Neste disco temos uma ótima introdução aos Quartetos de Cordas. Portanto, é um excelente convite para quem gostaria de explorar mais este repertório, mas se sente um pouco assoberbado pelo volume da obra. Ah, mas também é uma maravilha para quem já navega bem nestas águas, pois o disco é supimpa!

O disco reúne várias características que eu prezo bastante. É um disco (de certa forma) despretensioso. Gravado pela BBC Music foi vendido nas bancas com o Volume 17, No. 9, da revista. O Quarteto Paavel Haas, que interpreta as obras, é famoso e detentor de inúmeros prêmios, mas em 2007 estava vivendo seus primeiros sucessos. Assim, suas performances neste disco tem um frescor, um sabor de descoberta e uma certa impetuosidade e audácia que geralmente caracterizam as interpretações de jovens e talentosos artistas. Fundado em 2002, o PHQ ganhou em 2007 o título Rising Stars, da European Concert Hall Organization, e de 2007 a 2010 foi o quarteto da BBC New Generation Artists. Além disso, este é o único disco com quartetos de Beethoven na discografia deles 😉.

Veja também por que o repertório do disco é interessante.

No seu período inicial, Beethoven produziu seis quartetos, todos publicados como o Opus 18. Isso de publicar em grupos de seis (ou três) peças era típico da época e foi mudando ao longo da vida de Beethoven.

Deste primeiro conjunto temos o Quarteto em dó menor, Op. 18, No. 4. É uma peça bem representativa deste Primeiro Período. Segue os moldes tradicionais vigentes, mas revela vários traços da personalidade do autor: impetuosidade, autoconfiança, bom humor, e tem uma boa pitada de inovação. Estas características são deixadas bem evidentes pelo PHQ. Impetuosidade descreve o primeiro movimento. O segundo, um Scherzo, revela autoconfiança. Não deixe de notar o rascante sotaque do violoncelo. O Menuetto no terceiro movimento é cheio de urgência e o quarteto é arrematado com um Allegretto que revela alguma serenidade e bastante decisão.

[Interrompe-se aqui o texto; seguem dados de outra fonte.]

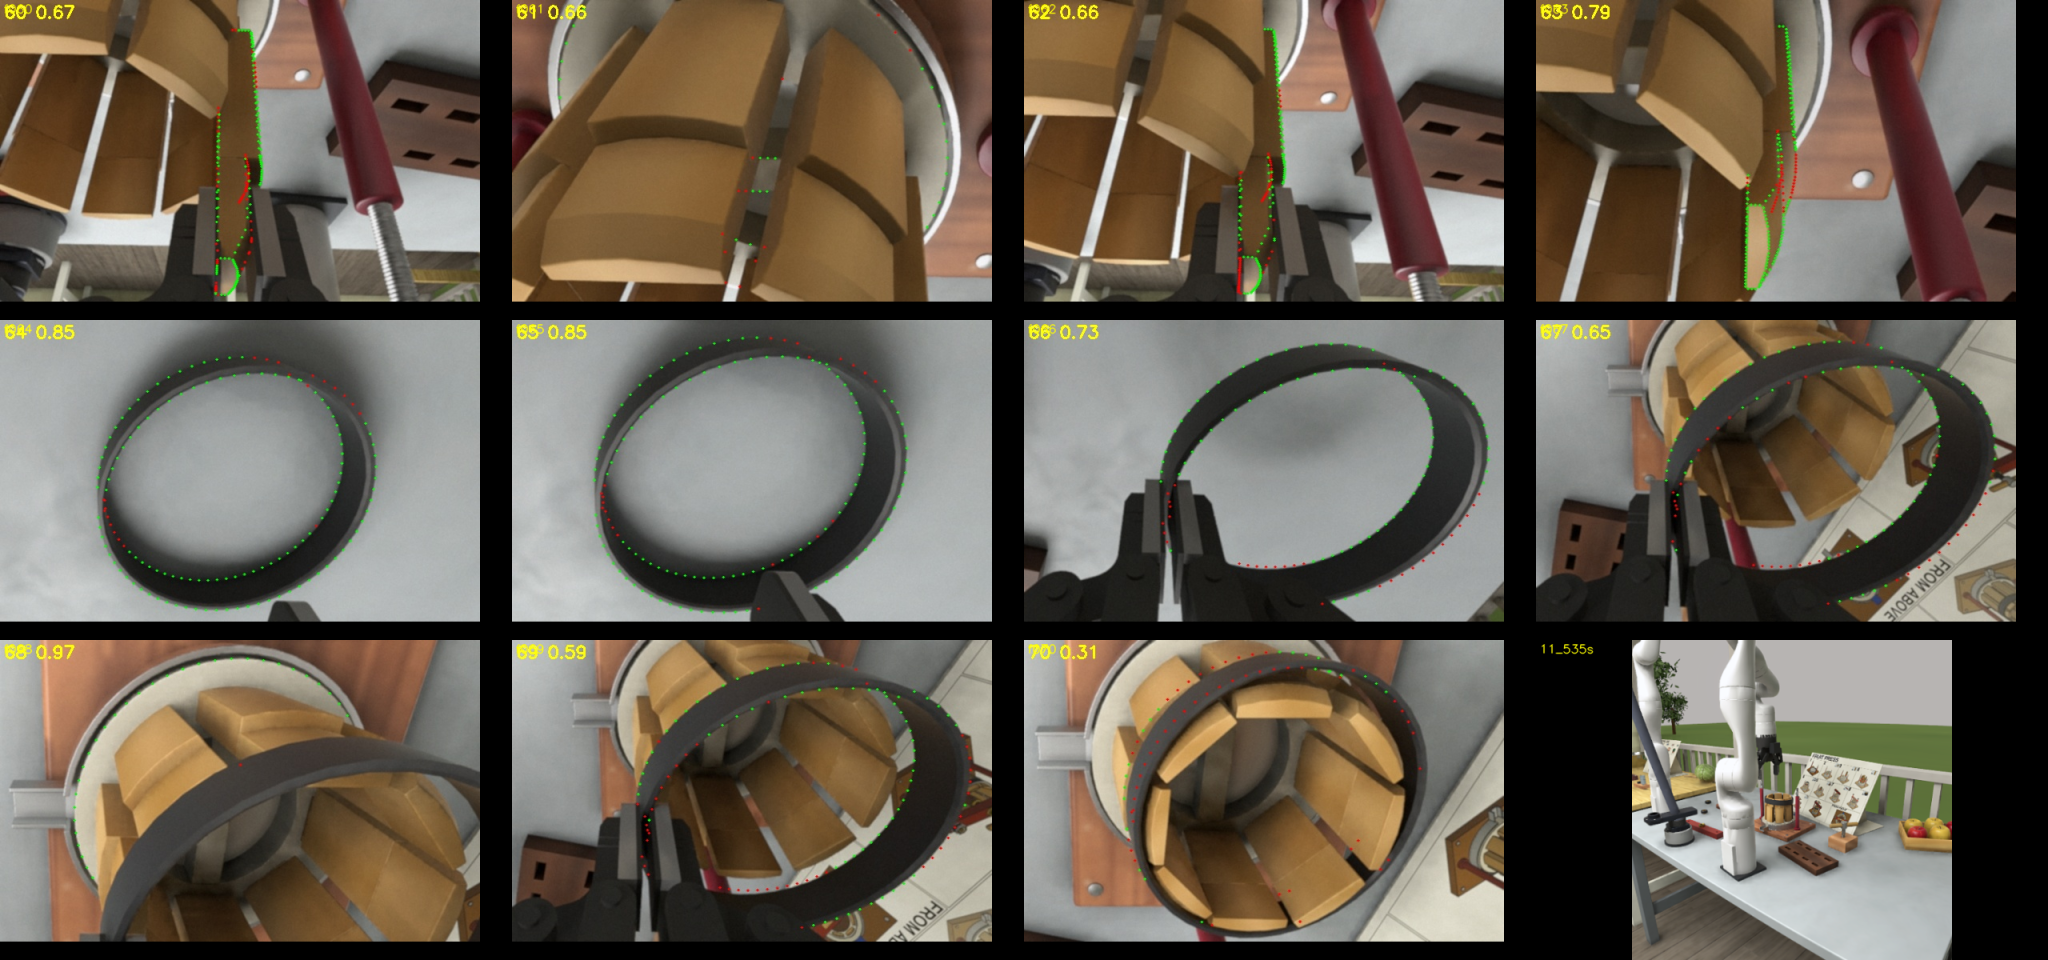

Os movimentos dos quartetos são descritos (quase que sempre) pelos títulos em italiano e lê-los já é uma fonte de prazer.

O segundo quarteto do disco é a última obra completa que Beethoven compôs. Após este quarteto ele compôs apenas o movimento final (mais curto) do quarteto Op. 130, que usou para substituir o original, que foi publicado separadamente como a Grosse Fuge, Op. 133. Este é o mais compacto dos últimos quartetos e ainda segue o padrão de quatro distintos movimentos. No primeiro movimento você notará certos padrões, como o questionamento e resposta, tensão e distensão, que tornam as peças desse compositor tão atraentes. No segundo movimento, Vivace, note os contrastes sonoros obtidos com as diferentes maneiras de usar os arcos que tocam os instrumentos. A palavra contemplação resume o terceiro e lindo movimento Lento assai, cantante e tranquilo. Este movimento rivaliza-se em beleza com o Heiliger Dankgesang eines Genesenen an die Gottheit, in der Lydischen Tonart. Molto adagio – Andante, o terceiro movimento do Quarteto No. 15, em lá menor, Op. 132 (fica aqui uma dica).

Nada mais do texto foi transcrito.